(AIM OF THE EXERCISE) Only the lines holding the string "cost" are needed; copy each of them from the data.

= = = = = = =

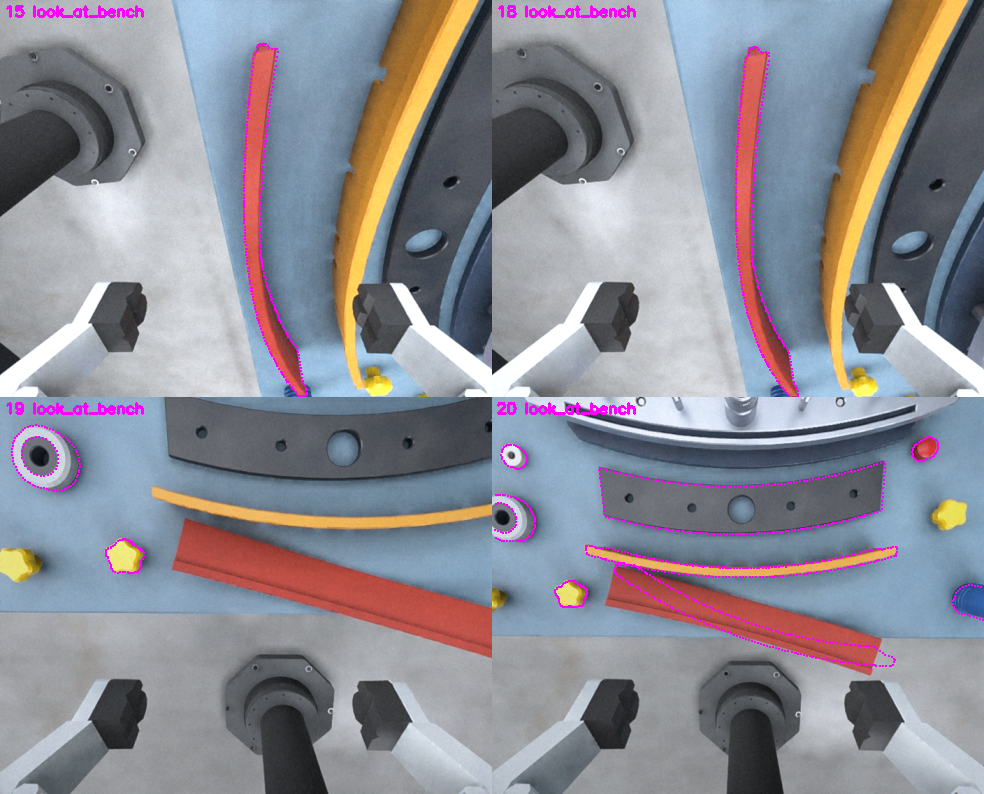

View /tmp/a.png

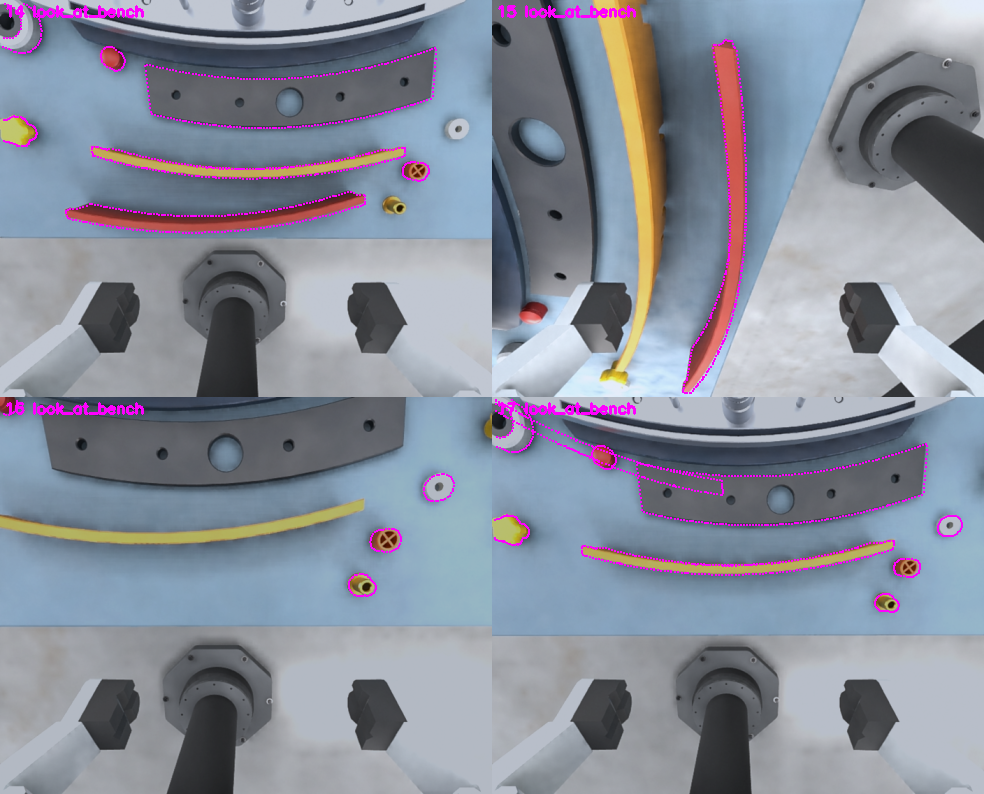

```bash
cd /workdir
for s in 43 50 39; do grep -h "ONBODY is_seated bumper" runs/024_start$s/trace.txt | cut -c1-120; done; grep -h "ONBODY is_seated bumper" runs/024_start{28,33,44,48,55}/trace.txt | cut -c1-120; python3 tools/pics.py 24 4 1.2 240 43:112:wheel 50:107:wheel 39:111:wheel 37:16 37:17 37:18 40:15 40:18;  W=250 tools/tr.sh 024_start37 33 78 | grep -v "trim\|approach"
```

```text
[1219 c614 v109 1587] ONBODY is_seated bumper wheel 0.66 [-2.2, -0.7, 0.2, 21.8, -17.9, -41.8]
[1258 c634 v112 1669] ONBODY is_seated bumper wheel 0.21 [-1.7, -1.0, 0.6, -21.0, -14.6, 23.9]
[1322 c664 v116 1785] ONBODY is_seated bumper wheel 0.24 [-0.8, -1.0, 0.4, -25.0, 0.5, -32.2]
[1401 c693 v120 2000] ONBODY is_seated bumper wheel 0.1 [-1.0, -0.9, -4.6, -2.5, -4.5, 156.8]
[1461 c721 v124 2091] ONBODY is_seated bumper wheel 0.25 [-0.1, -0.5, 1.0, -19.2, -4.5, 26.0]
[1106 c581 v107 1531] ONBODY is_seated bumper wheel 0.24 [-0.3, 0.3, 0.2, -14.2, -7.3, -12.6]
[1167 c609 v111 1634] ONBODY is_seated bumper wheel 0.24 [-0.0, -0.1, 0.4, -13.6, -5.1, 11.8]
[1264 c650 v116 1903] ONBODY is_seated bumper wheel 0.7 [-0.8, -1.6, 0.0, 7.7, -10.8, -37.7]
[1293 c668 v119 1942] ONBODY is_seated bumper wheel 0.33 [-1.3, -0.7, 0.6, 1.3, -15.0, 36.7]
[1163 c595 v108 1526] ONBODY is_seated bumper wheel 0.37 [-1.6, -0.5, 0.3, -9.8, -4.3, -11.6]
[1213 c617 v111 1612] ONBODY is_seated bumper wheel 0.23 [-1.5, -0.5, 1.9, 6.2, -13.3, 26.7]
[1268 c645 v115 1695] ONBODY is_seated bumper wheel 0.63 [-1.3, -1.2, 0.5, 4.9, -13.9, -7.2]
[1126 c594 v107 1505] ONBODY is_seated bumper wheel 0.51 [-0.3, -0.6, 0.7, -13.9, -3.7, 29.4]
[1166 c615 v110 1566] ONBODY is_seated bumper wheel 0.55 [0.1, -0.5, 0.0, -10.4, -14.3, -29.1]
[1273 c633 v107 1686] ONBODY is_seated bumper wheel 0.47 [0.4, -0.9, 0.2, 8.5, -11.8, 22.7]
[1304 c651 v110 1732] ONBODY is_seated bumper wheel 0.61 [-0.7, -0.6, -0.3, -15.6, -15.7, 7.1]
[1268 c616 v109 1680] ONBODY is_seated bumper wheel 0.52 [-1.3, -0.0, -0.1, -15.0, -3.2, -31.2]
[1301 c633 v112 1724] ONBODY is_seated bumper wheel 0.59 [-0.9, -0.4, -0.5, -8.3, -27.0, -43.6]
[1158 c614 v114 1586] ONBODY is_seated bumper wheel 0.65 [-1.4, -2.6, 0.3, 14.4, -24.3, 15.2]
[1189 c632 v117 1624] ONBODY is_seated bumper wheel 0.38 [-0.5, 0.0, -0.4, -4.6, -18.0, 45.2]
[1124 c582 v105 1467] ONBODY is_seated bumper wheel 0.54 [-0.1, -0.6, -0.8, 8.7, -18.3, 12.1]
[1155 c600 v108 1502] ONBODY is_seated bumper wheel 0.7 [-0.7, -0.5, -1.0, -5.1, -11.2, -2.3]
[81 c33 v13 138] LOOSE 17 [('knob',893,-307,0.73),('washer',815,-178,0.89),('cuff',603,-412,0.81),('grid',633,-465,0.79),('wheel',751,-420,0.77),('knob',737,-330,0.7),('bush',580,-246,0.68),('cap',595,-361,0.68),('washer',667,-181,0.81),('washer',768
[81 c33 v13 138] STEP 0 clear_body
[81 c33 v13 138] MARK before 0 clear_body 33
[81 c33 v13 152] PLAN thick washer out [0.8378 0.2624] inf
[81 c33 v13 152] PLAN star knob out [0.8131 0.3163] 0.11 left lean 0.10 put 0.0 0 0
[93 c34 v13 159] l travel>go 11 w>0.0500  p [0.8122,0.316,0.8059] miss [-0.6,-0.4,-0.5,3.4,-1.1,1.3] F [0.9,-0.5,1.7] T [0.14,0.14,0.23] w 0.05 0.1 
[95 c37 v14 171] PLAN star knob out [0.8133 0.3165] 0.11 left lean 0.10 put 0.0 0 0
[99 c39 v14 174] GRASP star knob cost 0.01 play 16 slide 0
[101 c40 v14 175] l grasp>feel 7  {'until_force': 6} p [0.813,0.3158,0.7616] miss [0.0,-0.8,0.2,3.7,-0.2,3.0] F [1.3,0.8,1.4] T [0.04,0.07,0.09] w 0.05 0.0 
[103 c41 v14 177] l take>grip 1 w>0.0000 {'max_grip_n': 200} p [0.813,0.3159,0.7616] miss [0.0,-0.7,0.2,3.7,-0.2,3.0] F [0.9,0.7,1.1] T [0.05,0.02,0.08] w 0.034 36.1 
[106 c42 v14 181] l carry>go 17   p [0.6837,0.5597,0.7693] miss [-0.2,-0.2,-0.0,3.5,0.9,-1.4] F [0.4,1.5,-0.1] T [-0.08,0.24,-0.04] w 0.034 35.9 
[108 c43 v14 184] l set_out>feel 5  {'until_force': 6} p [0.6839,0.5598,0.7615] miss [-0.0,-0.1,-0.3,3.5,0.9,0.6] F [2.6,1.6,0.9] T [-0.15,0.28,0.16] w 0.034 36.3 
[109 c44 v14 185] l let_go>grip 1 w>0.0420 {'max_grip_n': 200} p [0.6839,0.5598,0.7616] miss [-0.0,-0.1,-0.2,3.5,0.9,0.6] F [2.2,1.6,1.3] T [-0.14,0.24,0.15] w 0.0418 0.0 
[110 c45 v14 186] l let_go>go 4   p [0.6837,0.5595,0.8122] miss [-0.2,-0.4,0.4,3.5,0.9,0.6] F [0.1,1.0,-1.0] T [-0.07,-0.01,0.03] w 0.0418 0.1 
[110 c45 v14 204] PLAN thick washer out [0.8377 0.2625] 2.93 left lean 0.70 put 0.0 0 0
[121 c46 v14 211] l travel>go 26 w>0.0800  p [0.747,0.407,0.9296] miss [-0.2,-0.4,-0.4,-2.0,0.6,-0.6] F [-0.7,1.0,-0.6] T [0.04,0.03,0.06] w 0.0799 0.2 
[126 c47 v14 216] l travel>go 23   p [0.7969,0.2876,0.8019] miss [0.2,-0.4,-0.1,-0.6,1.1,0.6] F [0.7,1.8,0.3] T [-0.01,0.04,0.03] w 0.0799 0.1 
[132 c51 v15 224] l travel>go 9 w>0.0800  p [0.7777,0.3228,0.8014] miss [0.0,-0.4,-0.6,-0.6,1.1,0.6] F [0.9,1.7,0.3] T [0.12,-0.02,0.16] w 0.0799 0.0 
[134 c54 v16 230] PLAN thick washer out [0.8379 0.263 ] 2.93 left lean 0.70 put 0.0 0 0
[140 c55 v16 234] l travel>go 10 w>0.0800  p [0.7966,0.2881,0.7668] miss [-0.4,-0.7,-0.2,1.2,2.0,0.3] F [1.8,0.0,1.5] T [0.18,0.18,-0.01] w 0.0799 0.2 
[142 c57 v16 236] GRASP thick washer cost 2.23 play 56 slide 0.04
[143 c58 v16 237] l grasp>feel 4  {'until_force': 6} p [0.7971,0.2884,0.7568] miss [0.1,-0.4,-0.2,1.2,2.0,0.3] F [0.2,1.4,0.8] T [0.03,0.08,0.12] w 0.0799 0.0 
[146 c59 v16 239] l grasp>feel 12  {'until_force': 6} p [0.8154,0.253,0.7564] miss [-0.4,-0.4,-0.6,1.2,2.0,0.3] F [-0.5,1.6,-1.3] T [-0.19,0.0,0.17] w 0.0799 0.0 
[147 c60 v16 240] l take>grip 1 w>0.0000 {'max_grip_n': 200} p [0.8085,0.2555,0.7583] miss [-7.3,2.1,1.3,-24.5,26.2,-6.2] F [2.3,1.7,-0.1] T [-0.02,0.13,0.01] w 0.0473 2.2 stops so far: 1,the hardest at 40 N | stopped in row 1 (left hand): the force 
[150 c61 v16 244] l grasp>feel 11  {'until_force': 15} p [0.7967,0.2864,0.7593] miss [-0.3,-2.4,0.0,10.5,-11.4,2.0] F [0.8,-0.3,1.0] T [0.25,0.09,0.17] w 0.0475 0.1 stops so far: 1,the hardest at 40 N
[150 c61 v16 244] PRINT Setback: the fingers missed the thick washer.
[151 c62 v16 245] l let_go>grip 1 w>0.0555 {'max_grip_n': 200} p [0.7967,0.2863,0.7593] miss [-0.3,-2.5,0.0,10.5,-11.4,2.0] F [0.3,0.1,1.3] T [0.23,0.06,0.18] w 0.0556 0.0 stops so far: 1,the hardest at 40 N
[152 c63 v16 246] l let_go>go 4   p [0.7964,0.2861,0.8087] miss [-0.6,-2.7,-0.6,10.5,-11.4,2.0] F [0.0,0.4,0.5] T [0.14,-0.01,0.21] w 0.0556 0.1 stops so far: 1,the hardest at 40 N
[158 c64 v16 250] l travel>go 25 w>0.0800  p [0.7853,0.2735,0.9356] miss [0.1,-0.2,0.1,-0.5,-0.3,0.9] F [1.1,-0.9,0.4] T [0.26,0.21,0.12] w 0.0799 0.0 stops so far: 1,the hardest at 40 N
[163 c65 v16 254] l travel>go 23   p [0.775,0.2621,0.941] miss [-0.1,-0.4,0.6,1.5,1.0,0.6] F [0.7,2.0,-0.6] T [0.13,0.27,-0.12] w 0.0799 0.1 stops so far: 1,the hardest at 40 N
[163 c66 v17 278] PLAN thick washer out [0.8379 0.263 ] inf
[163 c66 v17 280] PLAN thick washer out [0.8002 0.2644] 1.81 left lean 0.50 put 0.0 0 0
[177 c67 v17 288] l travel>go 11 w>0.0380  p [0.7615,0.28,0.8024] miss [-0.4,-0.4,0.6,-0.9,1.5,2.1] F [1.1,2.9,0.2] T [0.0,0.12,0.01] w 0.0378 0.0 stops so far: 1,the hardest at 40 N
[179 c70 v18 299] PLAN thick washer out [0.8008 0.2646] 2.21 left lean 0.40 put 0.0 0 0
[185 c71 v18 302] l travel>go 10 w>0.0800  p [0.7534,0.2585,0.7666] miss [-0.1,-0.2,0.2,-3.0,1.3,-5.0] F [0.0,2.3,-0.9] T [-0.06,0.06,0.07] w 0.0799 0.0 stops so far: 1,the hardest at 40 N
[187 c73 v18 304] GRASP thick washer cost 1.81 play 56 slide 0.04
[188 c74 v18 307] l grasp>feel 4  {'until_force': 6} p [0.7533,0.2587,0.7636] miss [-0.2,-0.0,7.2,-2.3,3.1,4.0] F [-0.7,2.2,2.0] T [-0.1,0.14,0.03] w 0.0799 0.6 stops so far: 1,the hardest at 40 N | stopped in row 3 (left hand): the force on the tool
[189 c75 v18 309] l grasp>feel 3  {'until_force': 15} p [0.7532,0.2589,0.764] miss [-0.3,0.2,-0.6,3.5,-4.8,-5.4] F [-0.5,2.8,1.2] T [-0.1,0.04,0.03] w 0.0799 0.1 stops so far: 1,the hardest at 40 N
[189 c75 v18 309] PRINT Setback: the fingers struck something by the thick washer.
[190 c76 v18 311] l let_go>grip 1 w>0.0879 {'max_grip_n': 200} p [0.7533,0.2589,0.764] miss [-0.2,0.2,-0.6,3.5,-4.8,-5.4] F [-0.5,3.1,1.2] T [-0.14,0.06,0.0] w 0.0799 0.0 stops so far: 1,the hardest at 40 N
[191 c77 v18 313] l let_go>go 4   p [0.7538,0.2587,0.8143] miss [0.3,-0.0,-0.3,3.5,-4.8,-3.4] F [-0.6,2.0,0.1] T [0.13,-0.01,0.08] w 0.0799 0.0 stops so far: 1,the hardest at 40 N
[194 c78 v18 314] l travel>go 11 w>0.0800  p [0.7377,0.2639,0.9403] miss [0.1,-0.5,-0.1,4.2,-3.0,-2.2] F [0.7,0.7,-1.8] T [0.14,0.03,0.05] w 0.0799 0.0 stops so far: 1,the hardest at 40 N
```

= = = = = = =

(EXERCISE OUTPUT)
[99 c39 v14 174] GRASP star knob cost 0.01 play 16 slide 0
[142 c57 v16 236] GRASP thick washer cost 2.23 play 56 slide 0.04
[187 c73 v18 304] GRASP thick washer cost 1.81 play 56 slide 0.04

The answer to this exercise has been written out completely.